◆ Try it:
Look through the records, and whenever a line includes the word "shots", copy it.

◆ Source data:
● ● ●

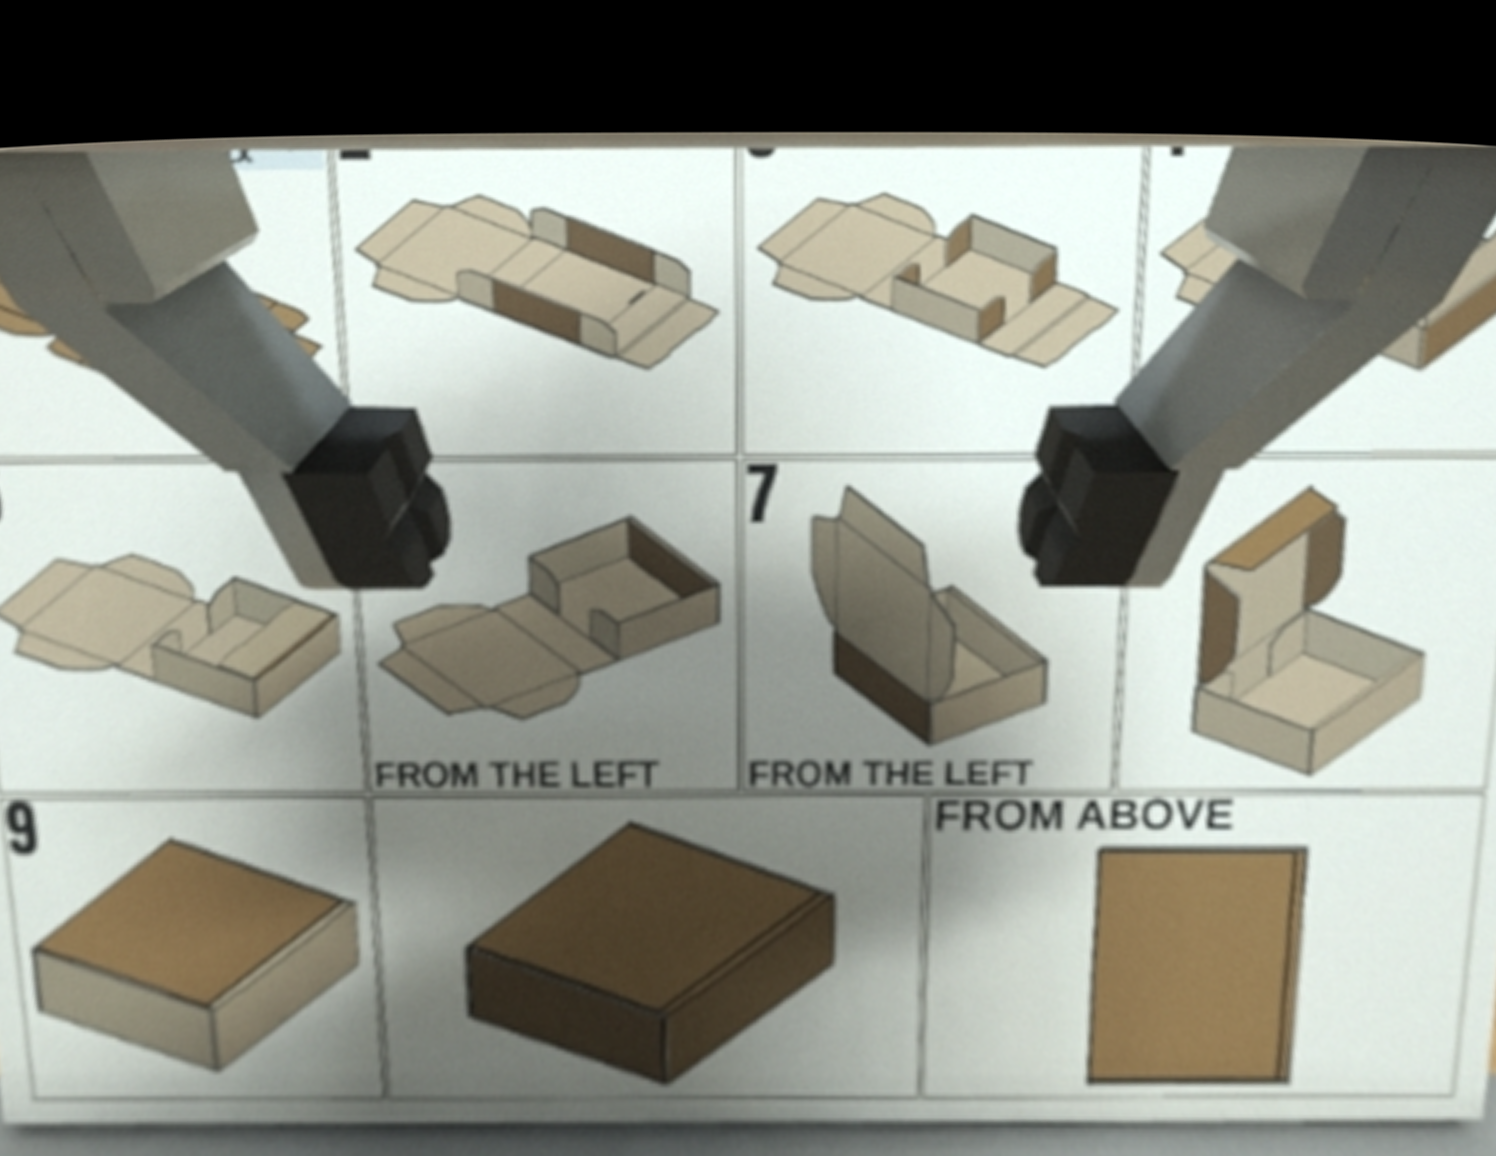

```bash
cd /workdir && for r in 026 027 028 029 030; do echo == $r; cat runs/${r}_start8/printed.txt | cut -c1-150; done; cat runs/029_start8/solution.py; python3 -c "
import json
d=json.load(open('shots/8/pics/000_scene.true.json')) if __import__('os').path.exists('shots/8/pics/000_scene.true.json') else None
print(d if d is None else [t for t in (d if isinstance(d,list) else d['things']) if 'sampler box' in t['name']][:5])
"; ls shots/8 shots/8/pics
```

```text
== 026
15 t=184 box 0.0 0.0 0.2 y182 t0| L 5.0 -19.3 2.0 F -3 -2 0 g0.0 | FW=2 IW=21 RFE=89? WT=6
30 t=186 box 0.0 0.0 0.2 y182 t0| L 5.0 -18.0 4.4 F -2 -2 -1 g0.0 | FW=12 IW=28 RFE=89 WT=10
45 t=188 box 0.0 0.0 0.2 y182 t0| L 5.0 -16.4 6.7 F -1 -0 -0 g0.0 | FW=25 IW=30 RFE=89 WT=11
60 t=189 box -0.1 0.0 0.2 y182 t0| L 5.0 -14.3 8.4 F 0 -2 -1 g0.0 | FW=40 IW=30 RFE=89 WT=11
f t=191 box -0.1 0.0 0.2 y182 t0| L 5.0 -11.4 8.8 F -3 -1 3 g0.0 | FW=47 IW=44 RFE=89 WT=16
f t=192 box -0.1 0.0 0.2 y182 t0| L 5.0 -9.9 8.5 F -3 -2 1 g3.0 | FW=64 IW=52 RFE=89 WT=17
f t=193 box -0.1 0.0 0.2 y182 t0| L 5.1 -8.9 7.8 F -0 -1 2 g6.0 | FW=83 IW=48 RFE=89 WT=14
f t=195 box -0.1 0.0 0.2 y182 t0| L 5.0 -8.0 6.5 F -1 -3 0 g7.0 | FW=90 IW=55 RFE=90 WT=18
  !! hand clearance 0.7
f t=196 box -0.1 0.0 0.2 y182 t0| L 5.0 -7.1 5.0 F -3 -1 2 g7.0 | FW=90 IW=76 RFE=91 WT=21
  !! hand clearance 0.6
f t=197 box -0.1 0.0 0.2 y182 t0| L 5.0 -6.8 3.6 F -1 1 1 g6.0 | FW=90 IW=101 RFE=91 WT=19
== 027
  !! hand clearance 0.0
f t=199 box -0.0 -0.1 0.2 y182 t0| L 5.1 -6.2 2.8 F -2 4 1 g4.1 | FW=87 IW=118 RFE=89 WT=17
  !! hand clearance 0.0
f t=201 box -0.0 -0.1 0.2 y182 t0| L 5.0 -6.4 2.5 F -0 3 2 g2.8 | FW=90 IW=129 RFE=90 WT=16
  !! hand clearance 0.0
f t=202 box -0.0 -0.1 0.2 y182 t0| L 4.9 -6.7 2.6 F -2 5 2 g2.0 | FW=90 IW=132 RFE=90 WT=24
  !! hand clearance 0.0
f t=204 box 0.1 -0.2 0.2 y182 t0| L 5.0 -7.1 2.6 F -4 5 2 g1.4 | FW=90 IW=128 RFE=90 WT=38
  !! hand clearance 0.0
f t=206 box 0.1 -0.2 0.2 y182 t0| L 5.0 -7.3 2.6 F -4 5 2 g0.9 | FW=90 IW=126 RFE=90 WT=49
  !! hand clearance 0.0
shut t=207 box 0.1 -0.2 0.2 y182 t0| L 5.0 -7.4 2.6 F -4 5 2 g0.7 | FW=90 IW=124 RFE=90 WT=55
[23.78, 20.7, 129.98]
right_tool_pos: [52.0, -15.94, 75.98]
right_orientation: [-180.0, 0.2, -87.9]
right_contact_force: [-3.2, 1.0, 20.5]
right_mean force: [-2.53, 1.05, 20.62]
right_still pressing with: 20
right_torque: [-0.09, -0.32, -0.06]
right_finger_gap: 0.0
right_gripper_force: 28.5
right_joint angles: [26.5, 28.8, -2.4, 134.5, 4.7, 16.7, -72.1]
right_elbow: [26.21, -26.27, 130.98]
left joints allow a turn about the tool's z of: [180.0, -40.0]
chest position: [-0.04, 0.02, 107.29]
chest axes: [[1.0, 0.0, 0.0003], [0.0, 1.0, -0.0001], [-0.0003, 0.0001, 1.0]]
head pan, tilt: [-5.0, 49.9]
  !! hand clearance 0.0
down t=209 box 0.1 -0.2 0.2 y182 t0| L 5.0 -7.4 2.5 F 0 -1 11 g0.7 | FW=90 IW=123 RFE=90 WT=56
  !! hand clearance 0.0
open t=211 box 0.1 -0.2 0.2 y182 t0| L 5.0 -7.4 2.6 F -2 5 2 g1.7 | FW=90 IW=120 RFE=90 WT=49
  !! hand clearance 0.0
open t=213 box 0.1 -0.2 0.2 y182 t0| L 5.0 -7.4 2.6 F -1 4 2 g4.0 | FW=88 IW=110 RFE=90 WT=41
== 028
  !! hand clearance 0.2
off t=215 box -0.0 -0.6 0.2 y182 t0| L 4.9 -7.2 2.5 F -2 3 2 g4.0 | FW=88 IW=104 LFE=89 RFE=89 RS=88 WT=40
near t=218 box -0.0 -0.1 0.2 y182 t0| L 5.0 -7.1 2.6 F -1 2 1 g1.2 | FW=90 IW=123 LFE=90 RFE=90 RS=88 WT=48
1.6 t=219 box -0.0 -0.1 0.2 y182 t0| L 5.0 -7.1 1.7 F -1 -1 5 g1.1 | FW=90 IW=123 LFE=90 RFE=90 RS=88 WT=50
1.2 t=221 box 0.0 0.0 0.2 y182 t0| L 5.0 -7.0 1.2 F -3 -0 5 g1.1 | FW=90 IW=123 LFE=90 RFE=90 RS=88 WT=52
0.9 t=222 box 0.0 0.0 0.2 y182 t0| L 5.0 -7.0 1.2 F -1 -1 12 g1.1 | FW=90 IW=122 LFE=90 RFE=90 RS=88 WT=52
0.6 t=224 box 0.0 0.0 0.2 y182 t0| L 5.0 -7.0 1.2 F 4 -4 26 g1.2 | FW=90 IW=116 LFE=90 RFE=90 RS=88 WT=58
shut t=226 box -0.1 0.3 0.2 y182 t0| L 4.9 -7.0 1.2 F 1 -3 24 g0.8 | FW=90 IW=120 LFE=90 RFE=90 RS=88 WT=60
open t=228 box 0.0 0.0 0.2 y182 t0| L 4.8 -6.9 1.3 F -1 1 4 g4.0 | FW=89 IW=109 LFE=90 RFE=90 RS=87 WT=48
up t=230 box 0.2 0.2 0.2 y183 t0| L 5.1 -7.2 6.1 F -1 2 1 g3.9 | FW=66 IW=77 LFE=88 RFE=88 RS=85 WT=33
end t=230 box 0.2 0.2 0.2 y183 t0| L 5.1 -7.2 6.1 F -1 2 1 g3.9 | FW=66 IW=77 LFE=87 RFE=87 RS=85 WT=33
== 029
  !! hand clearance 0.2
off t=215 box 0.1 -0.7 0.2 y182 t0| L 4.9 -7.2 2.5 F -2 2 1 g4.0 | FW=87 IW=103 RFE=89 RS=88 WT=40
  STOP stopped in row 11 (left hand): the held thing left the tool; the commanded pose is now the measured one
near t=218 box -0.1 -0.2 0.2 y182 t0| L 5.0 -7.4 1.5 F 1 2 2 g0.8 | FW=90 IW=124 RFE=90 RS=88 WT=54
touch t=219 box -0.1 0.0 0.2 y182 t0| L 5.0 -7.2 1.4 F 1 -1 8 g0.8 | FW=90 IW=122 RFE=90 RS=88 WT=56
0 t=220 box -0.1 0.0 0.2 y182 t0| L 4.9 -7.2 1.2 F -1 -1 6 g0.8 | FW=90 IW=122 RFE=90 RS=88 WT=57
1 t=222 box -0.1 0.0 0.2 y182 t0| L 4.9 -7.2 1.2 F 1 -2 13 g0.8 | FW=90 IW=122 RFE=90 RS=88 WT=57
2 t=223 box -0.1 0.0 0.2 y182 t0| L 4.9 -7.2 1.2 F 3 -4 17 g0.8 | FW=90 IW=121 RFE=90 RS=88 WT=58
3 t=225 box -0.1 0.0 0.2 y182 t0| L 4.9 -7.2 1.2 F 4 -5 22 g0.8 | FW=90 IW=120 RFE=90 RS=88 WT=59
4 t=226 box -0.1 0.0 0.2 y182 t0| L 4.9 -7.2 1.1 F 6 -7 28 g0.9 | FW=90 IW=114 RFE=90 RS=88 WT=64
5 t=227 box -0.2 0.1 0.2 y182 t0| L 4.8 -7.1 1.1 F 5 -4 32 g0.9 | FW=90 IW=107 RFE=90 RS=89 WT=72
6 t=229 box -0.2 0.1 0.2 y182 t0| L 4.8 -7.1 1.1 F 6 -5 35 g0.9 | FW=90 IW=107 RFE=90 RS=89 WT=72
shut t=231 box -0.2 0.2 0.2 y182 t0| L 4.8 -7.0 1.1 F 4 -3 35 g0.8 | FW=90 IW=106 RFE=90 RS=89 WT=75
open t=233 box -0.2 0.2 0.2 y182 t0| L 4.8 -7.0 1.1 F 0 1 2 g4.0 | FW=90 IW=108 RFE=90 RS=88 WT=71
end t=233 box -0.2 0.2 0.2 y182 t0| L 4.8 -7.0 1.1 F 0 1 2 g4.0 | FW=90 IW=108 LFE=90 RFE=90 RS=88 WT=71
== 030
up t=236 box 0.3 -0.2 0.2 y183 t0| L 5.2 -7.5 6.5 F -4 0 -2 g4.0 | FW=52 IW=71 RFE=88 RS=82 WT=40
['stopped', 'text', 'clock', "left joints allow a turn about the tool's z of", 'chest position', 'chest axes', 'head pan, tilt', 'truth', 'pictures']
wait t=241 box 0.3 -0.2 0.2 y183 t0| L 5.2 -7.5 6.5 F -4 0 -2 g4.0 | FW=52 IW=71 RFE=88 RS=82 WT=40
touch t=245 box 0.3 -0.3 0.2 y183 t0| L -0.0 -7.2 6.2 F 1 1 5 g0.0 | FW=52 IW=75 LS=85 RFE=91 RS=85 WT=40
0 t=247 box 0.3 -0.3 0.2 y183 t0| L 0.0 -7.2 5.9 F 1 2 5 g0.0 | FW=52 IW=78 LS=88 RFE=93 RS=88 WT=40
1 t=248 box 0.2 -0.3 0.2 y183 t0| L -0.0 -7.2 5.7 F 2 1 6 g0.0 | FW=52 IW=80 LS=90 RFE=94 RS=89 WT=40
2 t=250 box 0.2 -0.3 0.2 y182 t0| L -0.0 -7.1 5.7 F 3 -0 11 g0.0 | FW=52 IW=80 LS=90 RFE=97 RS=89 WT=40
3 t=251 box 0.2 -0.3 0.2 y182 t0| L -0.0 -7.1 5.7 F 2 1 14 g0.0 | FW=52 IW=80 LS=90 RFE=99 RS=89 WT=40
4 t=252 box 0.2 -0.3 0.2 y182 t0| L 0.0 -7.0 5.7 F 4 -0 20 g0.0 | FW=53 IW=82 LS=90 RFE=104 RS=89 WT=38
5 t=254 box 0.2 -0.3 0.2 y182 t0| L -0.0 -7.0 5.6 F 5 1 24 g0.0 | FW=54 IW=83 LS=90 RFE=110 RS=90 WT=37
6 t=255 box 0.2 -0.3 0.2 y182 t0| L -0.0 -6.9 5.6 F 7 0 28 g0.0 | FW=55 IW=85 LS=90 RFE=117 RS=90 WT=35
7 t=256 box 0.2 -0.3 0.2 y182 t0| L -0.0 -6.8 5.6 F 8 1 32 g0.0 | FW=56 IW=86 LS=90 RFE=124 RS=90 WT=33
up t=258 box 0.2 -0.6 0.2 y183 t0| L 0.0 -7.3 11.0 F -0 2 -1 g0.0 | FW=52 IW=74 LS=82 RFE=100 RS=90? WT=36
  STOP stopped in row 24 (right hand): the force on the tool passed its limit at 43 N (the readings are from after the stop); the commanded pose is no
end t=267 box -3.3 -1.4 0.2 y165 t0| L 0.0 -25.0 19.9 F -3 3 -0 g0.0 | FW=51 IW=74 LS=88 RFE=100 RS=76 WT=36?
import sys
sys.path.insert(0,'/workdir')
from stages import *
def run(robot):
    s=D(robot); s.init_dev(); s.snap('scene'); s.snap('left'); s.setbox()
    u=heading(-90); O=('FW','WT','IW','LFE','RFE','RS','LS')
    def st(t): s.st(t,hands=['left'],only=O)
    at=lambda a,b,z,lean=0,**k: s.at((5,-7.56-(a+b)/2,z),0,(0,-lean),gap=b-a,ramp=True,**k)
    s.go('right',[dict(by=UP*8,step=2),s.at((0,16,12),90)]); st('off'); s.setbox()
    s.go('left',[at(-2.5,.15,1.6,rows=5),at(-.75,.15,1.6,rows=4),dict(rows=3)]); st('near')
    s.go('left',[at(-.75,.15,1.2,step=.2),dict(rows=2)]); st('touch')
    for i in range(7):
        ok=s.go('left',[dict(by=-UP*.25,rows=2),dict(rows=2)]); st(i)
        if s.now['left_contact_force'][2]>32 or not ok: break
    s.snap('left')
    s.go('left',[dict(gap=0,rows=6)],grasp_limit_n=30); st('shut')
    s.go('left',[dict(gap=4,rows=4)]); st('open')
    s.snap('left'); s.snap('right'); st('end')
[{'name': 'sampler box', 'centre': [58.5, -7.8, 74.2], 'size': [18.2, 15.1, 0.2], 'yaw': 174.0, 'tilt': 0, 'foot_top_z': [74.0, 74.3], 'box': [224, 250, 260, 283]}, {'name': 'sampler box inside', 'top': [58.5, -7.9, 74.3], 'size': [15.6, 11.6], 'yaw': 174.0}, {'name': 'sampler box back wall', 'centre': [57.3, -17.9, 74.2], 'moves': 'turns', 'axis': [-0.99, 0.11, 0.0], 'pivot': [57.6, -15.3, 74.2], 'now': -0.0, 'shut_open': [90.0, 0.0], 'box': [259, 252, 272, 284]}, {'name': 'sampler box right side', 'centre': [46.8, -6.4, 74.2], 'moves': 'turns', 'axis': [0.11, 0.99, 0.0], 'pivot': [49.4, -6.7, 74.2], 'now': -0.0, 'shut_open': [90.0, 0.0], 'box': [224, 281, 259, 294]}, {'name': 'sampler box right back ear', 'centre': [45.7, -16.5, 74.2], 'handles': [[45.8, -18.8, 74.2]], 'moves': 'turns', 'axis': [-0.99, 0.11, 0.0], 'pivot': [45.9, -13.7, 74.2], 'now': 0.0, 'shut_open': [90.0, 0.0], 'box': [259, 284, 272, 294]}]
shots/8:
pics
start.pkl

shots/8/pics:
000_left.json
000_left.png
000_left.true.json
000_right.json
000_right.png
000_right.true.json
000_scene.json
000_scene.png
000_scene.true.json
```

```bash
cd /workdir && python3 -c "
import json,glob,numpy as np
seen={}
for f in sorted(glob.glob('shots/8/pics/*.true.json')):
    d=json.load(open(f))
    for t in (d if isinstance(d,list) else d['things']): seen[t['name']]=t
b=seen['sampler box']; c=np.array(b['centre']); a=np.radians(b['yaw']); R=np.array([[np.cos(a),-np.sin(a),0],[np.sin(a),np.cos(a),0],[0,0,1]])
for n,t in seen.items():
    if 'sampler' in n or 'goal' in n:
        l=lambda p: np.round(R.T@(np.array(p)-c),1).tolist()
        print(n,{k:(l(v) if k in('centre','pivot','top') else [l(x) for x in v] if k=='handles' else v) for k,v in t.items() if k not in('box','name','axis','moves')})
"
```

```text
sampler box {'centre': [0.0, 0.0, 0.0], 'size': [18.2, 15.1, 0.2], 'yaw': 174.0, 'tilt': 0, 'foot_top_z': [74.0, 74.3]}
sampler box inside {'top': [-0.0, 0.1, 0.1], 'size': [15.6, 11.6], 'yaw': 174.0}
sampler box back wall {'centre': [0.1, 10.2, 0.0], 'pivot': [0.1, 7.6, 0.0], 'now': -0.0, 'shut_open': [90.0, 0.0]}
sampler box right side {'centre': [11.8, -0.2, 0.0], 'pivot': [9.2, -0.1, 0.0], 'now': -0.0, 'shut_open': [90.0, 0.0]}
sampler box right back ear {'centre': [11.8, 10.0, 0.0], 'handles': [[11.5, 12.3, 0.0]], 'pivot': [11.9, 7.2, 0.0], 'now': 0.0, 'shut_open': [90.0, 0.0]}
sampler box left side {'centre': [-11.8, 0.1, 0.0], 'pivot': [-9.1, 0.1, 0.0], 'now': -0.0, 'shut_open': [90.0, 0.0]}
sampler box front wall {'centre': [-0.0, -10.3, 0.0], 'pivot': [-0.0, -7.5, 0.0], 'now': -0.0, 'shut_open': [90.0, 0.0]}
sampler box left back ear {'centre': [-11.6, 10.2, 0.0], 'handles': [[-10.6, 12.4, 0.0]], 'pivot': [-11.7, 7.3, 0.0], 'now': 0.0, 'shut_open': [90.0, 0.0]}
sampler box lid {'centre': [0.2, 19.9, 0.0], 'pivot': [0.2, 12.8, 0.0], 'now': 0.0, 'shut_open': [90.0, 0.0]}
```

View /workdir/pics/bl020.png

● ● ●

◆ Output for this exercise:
d=json.load(open('shots/8/pics/000_scene.true.json')) if __import__('os').path.exists('shots/8/pics/000_scene.true.json') else None
"; ls shots/8 shots/8/pics
shots/8:
shots/8/pics:
for f in sorted(glob.glob('shots/8/pics/*.true.json')):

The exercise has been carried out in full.